Idiopathic intracranial hypertension presenting as CSF rhinorrhea.

A 35-year-old obese woman with body mass index of 33 kg/m2 presented with spontaneous intermittent CSF rhinorrhea of 6 months duration. There was history of episodic pulsatile tinnitus for the last 1 year. There was no history of headache, vomiting, visual symptom, or head injury. Neurologic examination was normal. An ophthalmologic assessment revealed normal fundus, visual acuity, and visual field (by perimetry). Magnetic resonance imaging (MRI) of brain demonstrated a leak in the cribriform plate into the anterior ethmoid cells [Figure 1]. In addition, distension of the perioptic subarachnoid space [Figure 1], elongation and vertical tortuosity of the optic nerve [Figures 2 and 3] and complete empty sella [Figure 4] were also found. MR venogram was normal. Based on these finding, a radiological diagnosis of idiopathic intracranial hypertension (IIH) was made. A lumbar puncture done 1 month later, after the resolution of CSF rhinorrhea, revealed opening pressure of 270 mm H2O and a normal cell count, protein, and glucose, confirming the radiological diagnosis. The patient was treated with acetazolamide and advised surgical closure but the patient denied.

Figure 1

The coronal T2-weighted image reveals a leak in the cribriform plate into the anterior ethmoid cells (white arrow) and distension of the perioptic subarachnoid space (black arrow)

Figure 2

Transverse T2-weighted image shows vertical tortuosity and elongation of the optic nerve (black arrow)

Figure 3

Sagittal T2-weighted image shows vertical tortuosity of optic nerve ( black arrow)

Figure 4

Sagittal T2-weighted image shows complete empty sella (white arrow)

IIH presenting as CSF rhinorrhea is very rare.[1] There is no mention of CSF rhinorrhea as a presenting symptom in the neurology review literature of IIH. It is probably underestimated.[2] In a series of 11 patients with spontaneous CSF leaks, CSF pressure measurements after sealing the defect, confirmed a diagnosis of IIH in 8 patients (72%).[2]

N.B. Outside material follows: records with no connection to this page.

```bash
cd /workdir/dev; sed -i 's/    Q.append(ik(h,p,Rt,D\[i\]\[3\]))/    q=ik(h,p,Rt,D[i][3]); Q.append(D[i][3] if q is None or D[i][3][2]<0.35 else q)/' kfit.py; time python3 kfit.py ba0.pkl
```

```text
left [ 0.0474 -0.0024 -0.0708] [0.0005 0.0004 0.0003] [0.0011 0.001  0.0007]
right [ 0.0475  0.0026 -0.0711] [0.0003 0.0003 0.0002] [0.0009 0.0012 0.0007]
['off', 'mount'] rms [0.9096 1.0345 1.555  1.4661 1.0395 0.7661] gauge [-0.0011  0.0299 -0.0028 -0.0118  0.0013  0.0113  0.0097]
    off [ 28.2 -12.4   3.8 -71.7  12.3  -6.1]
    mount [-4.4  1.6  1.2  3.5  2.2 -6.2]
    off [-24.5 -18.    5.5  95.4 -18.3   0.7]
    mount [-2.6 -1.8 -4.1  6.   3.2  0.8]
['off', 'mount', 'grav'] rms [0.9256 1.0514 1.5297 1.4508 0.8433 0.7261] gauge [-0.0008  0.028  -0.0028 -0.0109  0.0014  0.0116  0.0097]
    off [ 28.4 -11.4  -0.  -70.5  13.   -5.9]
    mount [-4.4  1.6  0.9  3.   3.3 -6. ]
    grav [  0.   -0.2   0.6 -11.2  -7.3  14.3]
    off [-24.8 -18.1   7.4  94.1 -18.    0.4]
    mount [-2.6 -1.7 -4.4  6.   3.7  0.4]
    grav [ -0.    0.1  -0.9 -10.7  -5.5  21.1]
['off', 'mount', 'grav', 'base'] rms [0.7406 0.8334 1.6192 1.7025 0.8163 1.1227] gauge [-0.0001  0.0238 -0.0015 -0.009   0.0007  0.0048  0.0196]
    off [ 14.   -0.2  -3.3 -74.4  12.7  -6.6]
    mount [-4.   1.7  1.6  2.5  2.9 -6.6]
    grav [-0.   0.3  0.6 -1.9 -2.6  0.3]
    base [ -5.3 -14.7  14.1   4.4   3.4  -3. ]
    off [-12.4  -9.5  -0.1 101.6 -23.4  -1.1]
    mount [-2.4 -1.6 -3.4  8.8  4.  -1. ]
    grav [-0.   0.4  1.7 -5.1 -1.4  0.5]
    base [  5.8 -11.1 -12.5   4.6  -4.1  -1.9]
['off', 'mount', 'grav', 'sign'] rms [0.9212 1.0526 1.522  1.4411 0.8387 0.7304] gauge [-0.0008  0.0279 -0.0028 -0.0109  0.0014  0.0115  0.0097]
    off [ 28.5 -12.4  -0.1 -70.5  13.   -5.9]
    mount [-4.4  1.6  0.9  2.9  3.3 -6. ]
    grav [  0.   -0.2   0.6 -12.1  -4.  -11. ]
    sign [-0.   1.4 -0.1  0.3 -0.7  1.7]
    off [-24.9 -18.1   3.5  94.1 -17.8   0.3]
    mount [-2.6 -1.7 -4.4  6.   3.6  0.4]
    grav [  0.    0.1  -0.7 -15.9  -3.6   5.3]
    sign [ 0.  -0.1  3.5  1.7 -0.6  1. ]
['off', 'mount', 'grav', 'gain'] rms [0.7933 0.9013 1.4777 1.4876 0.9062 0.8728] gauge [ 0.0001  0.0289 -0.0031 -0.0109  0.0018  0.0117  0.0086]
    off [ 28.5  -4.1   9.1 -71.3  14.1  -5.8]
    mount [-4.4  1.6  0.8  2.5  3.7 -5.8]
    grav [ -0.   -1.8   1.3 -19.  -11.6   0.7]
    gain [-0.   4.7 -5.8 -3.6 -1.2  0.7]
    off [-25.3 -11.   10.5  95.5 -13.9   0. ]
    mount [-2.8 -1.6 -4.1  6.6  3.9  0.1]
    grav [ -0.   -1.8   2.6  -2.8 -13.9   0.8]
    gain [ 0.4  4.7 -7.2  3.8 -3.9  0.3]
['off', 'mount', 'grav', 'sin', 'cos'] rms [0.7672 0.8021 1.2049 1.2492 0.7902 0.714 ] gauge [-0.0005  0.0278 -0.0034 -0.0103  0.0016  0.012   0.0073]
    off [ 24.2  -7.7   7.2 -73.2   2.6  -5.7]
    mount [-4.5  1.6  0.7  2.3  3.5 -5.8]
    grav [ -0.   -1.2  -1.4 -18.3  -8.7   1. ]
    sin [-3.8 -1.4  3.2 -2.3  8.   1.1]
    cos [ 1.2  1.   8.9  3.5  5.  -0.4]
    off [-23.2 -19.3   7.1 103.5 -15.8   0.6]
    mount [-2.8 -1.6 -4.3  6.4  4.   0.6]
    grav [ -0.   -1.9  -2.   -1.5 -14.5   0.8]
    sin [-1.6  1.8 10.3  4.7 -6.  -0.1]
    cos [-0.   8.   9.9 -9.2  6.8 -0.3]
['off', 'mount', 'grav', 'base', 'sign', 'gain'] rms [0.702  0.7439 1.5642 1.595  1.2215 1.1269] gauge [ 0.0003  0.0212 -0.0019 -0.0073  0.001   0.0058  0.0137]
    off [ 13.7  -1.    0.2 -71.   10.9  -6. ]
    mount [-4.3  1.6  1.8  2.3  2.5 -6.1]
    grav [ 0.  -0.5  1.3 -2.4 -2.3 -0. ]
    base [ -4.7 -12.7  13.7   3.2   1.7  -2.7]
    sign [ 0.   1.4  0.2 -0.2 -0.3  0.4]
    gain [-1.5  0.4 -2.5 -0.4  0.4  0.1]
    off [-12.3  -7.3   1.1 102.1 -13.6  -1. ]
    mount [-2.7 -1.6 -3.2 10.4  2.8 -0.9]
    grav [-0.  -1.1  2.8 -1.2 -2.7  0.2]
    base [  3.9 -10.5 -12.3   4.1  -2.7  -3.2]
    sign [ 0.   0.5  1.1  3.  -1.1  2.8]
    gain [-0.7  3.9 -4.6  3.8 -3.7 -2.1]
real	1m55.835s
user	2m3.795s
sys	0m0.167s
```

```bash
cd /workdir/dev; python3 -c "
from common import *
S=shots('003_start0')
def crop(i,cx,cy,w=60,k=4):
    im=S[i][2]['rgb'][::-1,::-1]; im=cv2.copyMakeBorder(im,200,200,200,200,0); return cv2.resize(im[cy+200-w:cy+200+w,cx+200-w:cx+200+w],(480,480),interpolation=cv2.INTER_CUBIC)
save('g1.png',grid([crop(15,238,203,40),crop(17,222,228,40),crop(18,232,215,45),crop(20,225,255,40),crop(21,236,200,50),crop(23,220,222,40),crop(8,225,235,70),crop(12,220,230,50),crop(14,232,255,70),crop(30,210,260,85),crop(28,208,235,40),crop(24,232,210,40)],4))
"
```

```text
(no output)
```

MRI finding in IIH include flattening of the posterior sclera, an empty sella, distension of the perioptic subarachnoid space, enhancement of the prelaminar optic nerve, vertical tortuosity of the orbital optic nerve, and intraocular protrusion of the prelaminar optic nerve.[3] The long-standing effect of pulsatile CSF under high pressure leads to expansion and eventual rupture of the arachnoid sleeve surrounding the olfactory filaments which pass through the pits in the cribriform plate, resulting CSF rhinorrhea.[1] Direct transmission of the elevated CSF pressure results in distension of the perioptic subarachnoid space and ballooning of the optic papilla, causing it to protrude physically into the posterior aspect of the globe.[3] The exaggerated CSF pulsatile flow also leads to downward herniation of an arachnocele through a defect in the diaphragma sella.[4]

In our case, MRI of the optic nerves and pituitary fossa provided important clues to the diagnosis of IIH. Our patient showed distension of the perioptic subarachnoid space, vertical tortuosity of the orbital optic nerve, and complete empty sella on MRI, from which a diagnosis of IIH was strongly suspected and CSF pressure measurement was therefore performed. To the best of our knowledge, there have been no reports of idiopathic intracranial hypertension presenting as CSF rhinorrhea without any other classical symptoms of IIH.

CSF opening pressure is not always measured for those with spontaneous CSF rhinorrhea, when the results of initial neuroimaging are grossly normal. Therefore, attention to the optic nerves and pituitary fossa should be given to the MRI of patients with spontaneous CSF rhinorrhea. In all suspected cases, CSF pressure should be measured and treatments of the IIH are warranted before the surgical repair of CSF leak.